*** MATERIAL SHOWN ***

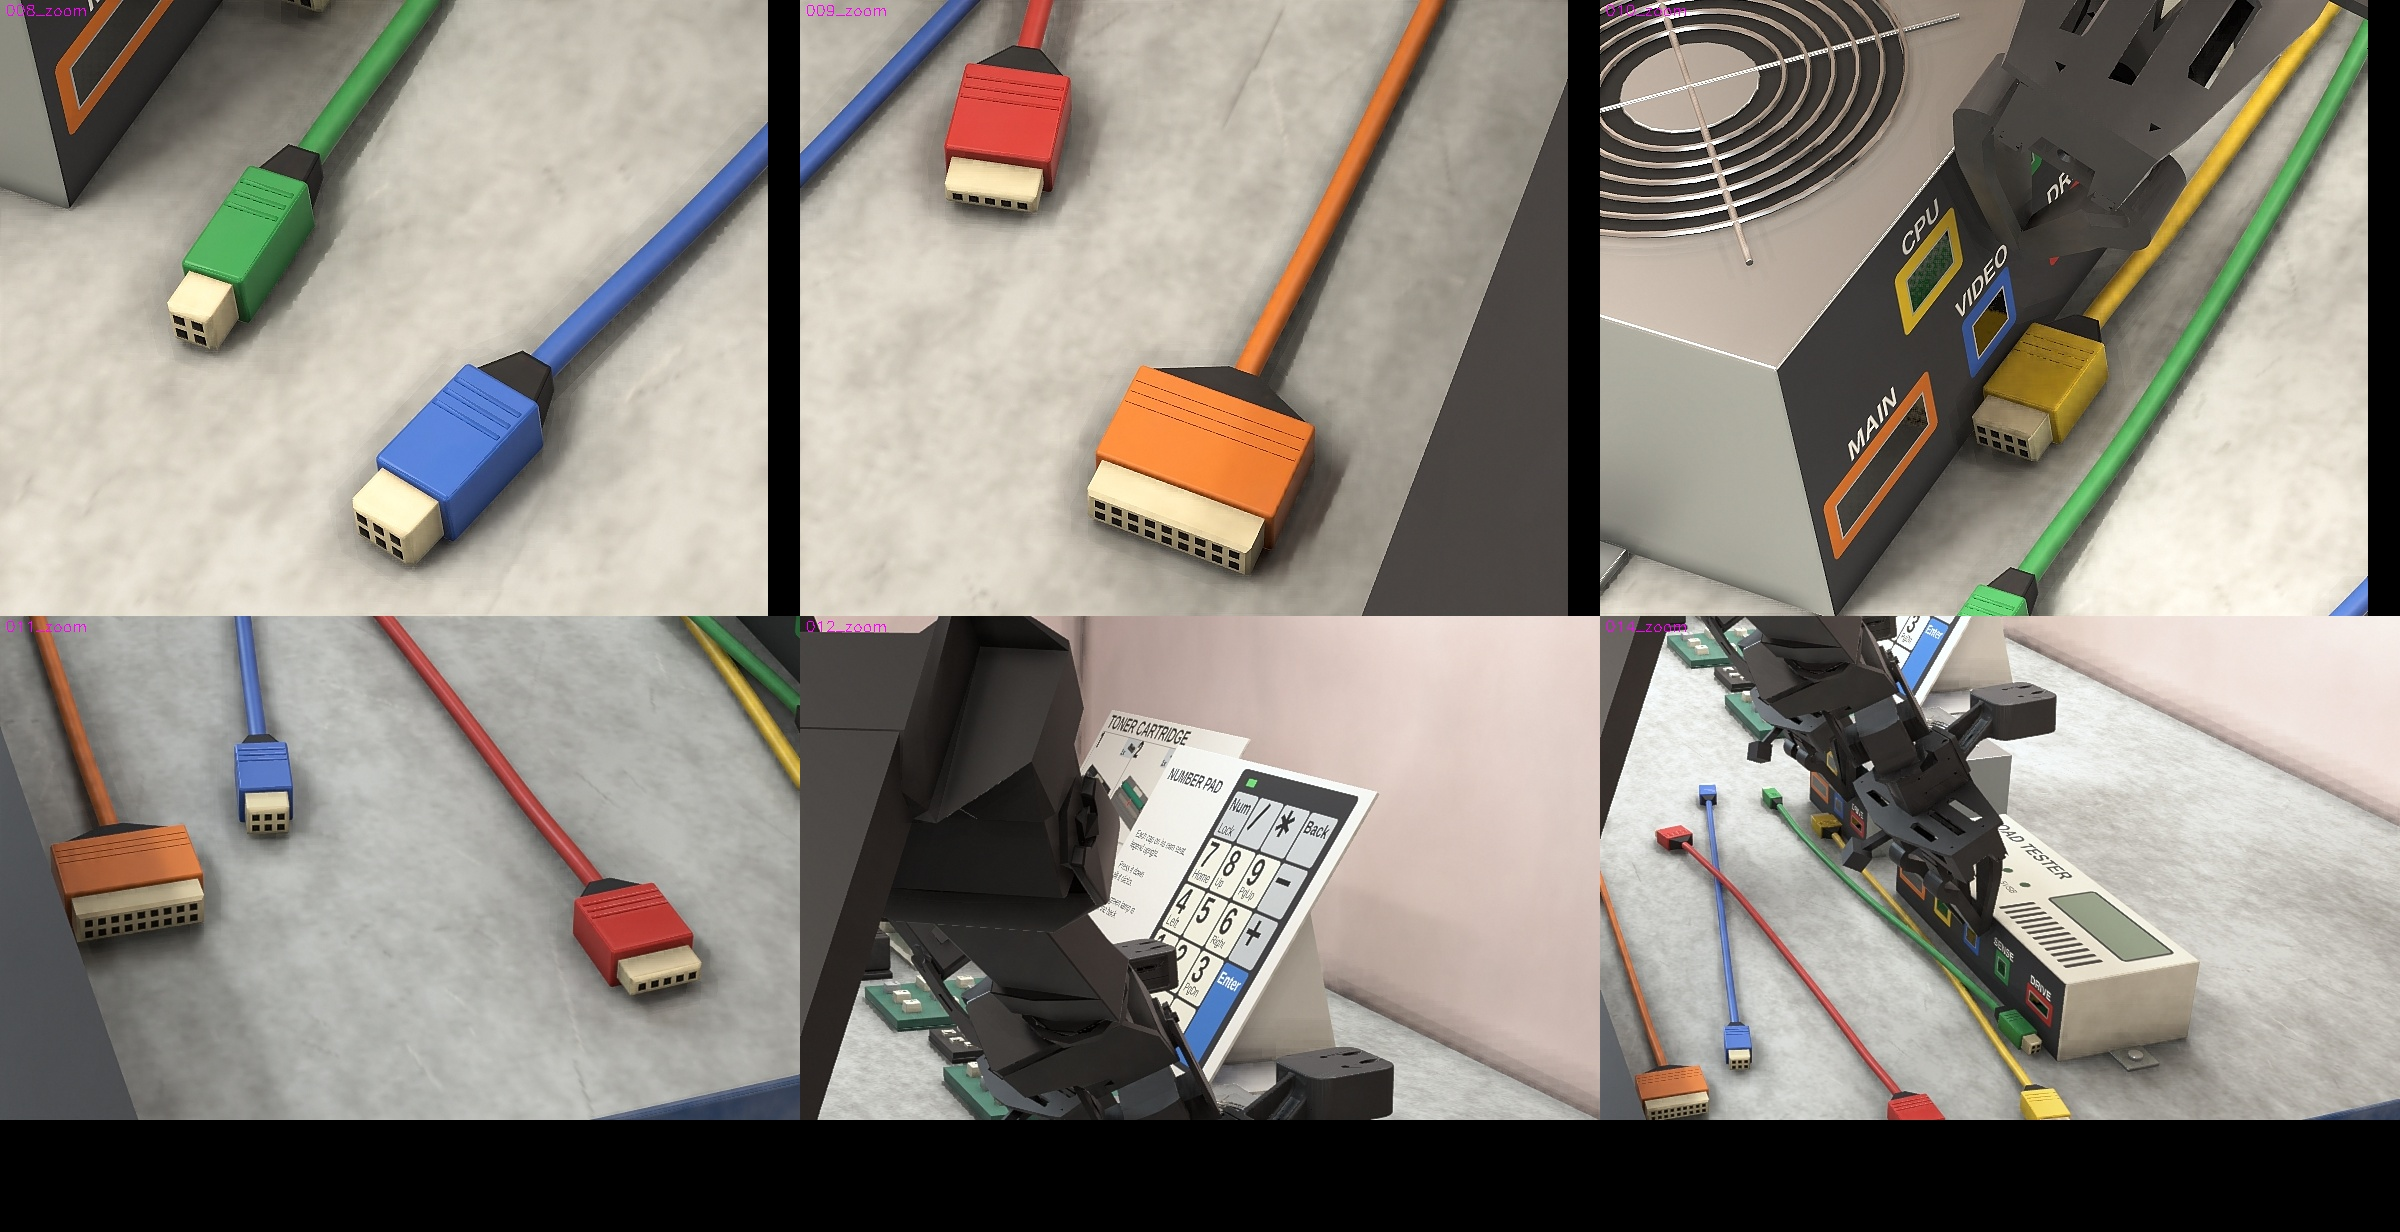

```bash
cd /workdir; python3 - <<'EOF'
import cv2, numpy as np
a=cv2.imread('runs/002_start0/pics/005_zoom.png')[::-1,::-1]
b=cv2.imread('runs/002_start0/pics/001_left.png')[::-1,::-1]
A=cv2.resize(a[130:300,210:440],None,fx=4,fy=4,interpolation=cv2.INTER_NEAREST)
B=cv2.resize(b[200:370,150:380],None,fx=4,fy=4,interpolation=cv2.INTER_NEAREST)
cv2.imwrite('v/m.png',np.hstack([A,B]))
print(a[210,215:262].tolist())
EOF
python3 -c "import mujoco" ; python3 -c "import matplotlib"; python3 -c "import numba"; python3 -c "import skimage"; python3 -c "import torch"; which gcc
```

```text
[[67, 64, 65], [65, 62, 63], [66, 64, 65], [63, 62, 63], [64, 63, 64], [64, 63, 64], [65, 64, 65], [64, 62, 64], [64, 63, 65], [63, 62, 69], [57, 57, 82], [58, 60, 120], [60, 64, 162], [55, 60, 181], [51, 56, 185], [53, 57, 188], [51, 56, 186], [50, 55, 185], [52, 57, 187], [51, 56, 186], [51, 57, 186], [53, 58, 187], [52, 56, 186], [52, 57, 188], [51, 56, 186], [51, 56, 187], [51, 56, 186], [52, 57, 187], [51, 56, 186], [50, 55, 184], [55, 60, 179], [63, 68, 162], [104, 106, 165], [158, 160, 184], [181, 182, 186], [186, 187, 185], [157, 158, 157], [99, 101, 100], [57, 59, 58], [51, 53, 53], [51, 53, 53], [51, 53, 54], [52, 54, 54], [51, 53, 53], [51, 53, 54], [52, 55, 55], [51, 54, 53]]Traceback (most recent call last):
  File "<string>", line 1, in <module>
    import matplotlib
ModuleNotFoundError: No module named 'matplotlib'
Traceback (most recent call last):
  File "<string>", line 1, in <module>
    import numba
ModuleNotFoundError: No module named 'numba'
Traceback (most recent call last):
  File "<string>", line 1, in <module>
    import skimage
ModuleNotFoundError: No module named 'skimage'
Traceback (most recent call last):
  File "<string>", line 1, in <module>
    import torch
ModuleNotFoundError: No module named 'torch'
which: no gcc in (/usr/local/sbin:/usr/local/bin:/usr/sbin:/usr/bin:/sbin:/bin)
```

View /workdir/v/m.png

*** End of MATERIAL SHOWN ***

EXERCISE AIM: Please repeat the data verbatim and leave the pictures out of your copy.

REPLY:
```bash
cd /workdir; python3 - <<'EOF'
import cv2, numpy as np
a=cv2.imread('runs/002_start0/pics/005_zoom.png')[::-1,::-1]
b=cv2.imread('runs/002_start0/pics/001_left.png')[::-1,::-1]
A=cv2.resize(a[130:300,210:440],None,fx=4,fy=4,interpolation=cv2.INTER_NEAREST)
B=cv2.resize(b[200:370,150:380],None,fx=4,fy=4,interpolation=cv2.INTER_NEAREST)
cv2.imwrite('v/m.png',np.hstack([A,B]))
print(a[210,215:262].tolist())
EOF
python3 -c "import mujoco" ; python3 -c "import matplotlib"; python3 -c "import numba"; python3 -c "import skimage"; python3 -c "import torch"; which gcc
```

```text
[[67, 64, 65], [65, 62, 63], [66, 64, 65], [63, 62, 63], [64, 63, 64], [64, 63, 64], [65, 64, 65], [64, 62, 64], [64, 63, 65], [63, 62, 69], [57, 57, 82], [58, 60, 120], [60, 64, 162], [55, 60, 181], [51, 56, 185], [53, 57, 188], [51, 56, 186], [50, 55, 185], [52, 57, 187], [51, 56, 186], [51, 57, 186], [53, 58, 187], [52, 56, 186], [52, 57, 188], [51, 56, 186], [51, 56, 187], [51, 56, 186], [52, 57, 187], [51, 56, 186], [50, 55, 184], [55, 60, 179], [63, 68, 162], [104, 106, 165], [158, 160, 184], [181, 182, 186], [186, 187, 185], [157, 158, 157], [99, 101, 100], [57, 59, 58], [51, 53, 53], [51, 53, 53], [51, 53, 54], [52, 54, 54], [51, 53, 53], [51, 53, 54], [52, 55, 55], [51, 54, 53]]Traceback (most recent call last):
  File "<string>", line 1, in <module>
    import matplotlib
ModuleNotFoundError: No module named 'matplotlib'
Traceback (most recent call last):
  File "<string>", line 1, in <module>
    import numba
ModuleNotFoundError: No module named 'numba'
Traceback (most recent call last):
  File "<string>", line 1, in <module>
    import skimage
ModuleNotFoundError: No module named 'skimage'
Traceback (most recent call last):
  File "<string>", line 1, in <module>
    import torch
ModuleNotFoundError: No module named 'torch'
which: no gcc in (/usr/local/sbin:/usr/local/bin:/usr/sbin:/usr/bin:/sbin:/bin)
```

View /workdir/v/m.png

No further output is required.